Car Mechanics (UK)
I hope you can shed some light on a problem with my three-door 2001 Toyota RAV4 NRG VVTI. I’ve owned the vehicle for two years and have been impressed with how it drives. After the 2018 MOT, where it initially failed on emissions, my garage changed a Lambda sensor and the car passed.
Since then, I have only used Shell V-power or BP Ultimate fuel and, on the last fill before the 2019 MOT, I put a bottle of Forte fuel emission system cleaner into the tank.
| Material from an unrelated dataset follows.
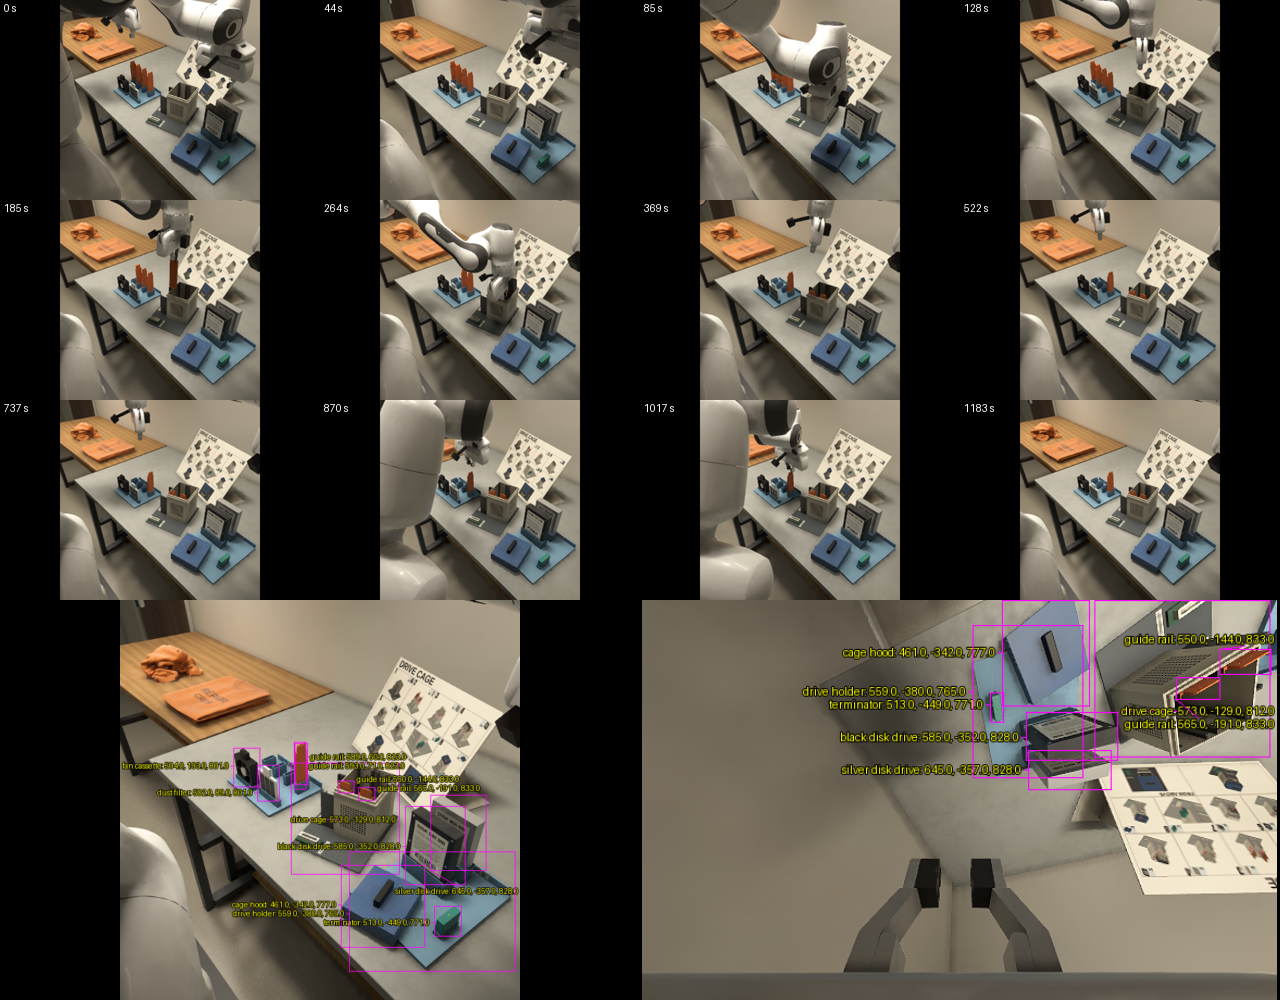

The car subsequently received a fail certificate, which detailed the following: Exhaust hydrocarbon content after 2nd fast idle exceeds default limits (184.108.40.206(b)) Exhaust Lambda reading after 2nd fast idle outside specified limits (220.127.116.11 (c)) Exhaust carbon monoxide content at idle exceeds default limits (18.104.22.168 (b)) The tester’s comment was that it is running too rich. My mechanic changed the second downstream oxygen sensor (bank 2 sensor was changed at the last MOT). The engine did not reach the levels required at another check.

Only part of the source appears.